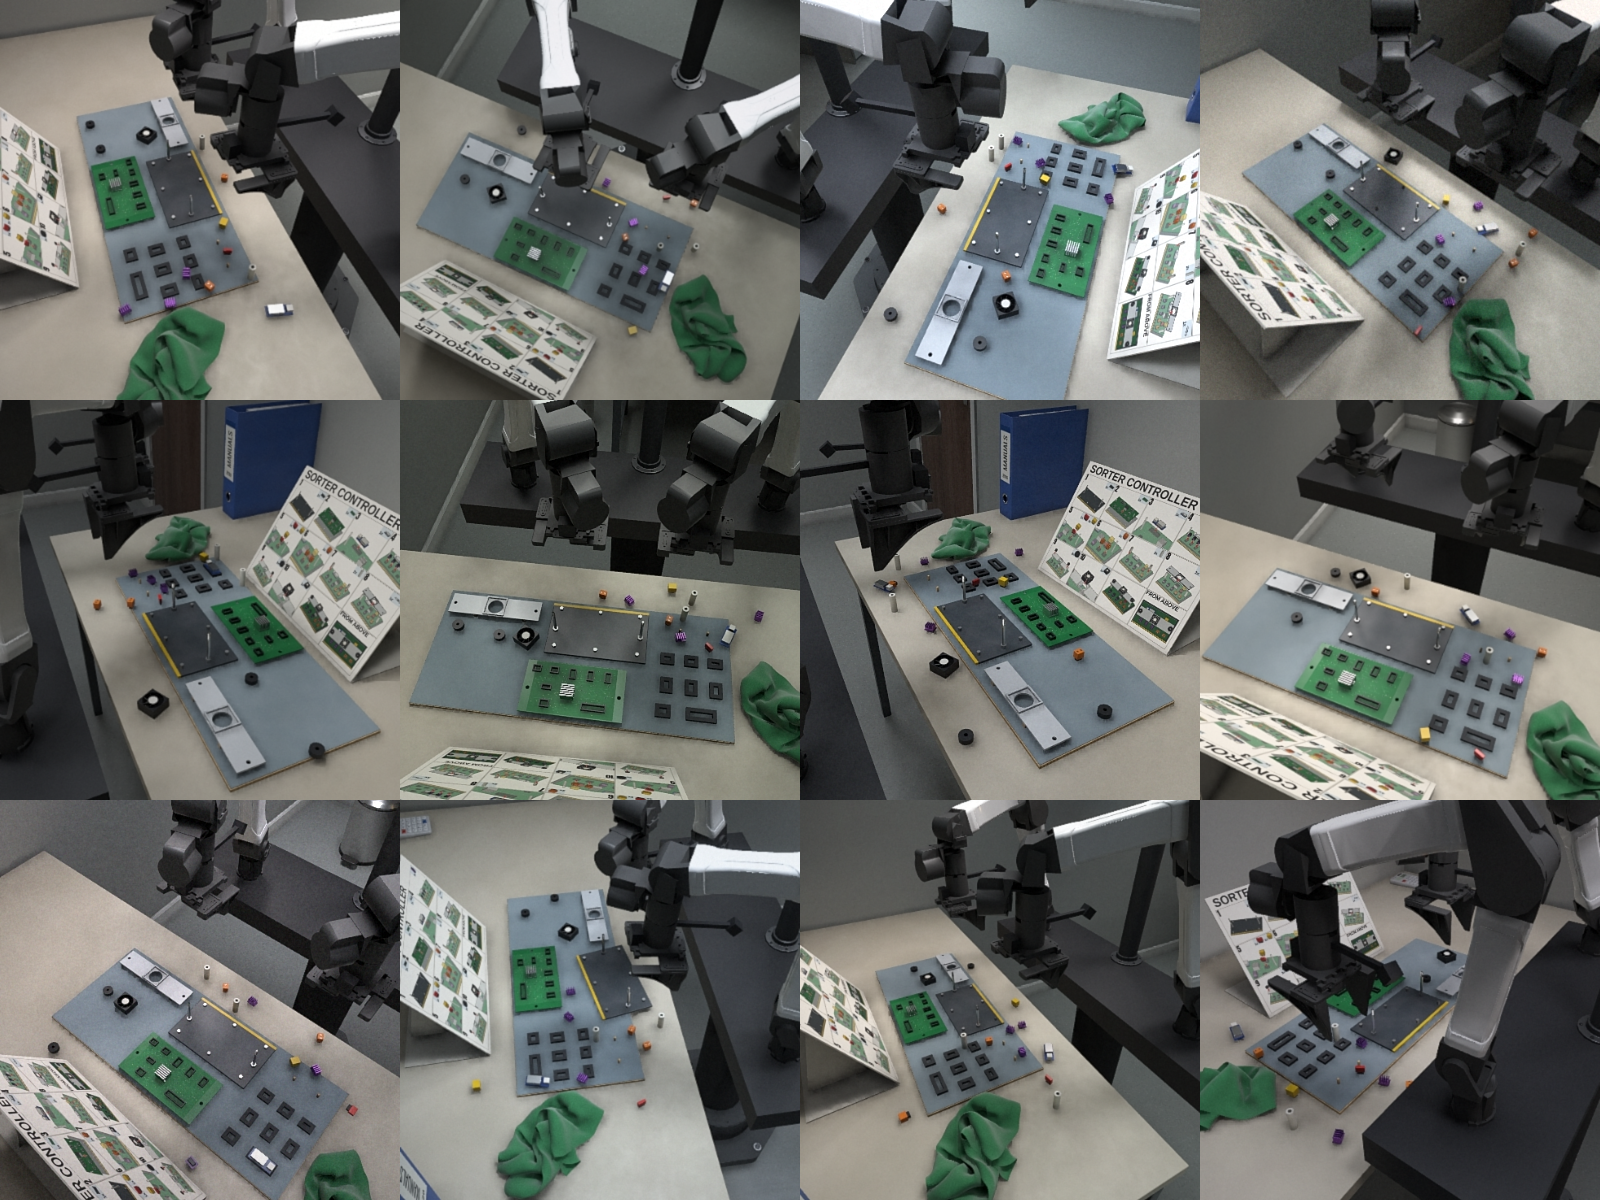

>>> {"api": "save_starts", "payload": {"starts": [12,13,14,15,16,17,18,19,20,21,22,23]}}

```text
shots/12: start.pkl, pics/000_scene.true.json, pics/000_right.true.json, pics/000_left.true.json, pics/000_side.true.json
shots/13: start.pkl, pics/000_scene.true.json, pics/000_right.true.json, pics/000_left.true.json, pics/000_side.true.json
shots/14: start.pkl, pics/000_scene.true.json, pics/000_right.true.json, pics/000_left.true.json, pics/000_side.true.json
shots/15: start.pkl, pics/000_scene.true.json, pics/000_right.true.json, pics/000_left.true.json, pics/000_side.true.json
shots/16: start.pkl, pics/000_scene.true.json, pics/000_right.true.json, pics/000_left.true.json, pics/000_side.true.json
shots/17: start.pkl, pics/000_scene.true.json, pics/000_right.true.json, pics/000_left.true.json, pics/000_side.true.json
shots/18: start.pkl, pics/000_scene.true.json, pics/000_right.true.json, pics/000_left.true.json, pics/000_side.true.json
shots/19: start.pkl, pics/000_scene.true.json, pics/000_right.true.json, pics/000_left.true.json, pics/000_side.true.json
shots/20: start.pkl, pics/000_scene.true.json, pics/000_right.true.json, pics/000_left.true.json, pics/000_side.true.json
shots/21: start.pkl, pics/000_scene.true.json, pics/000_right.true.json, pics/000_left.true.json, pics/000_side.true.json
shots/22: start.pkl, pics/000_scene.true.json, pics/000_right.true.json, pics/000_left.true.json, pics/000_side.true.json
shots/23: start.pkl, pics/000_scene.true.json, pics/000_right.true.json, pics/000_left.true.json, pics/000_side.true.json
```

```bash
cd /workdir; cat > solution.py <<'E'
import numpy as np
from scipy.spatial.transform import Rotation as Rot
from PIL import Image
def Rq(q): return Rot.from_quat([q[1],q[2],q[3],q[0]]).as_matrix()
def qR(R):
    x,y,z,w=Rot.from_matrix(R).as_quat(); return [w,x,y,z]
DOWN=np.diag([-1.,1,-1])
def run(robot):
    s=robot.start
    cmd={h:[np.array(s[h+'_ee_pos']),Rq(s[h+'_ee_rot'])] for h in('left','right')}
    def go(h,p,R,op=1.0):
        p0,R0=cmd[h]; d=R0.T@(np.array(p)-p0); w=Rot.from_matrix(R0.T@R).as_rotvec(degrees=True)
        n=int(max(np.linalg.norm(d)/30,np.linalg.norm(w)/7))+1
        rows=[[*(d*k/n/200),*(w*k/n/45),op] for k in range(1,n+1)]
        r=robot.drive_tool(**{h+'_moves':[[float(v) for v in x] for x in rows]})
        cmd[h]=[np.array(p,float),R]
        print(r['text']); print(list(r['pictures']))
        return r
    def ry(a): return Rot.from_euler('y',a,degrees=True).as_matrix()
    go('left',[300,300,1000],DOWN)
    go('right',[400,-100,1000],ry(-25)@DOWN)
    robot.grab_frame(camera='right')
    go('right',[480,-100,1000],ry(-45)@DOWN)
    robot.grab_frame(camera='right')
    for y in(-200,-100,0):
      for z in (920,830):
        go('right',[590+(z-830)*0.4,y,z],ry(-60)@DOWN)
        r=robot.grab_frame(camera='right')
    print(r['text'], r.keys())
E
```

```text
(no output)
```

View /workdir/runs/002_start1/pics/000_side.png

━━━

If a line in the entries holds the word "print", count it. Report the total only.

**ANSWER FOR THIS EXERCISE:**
2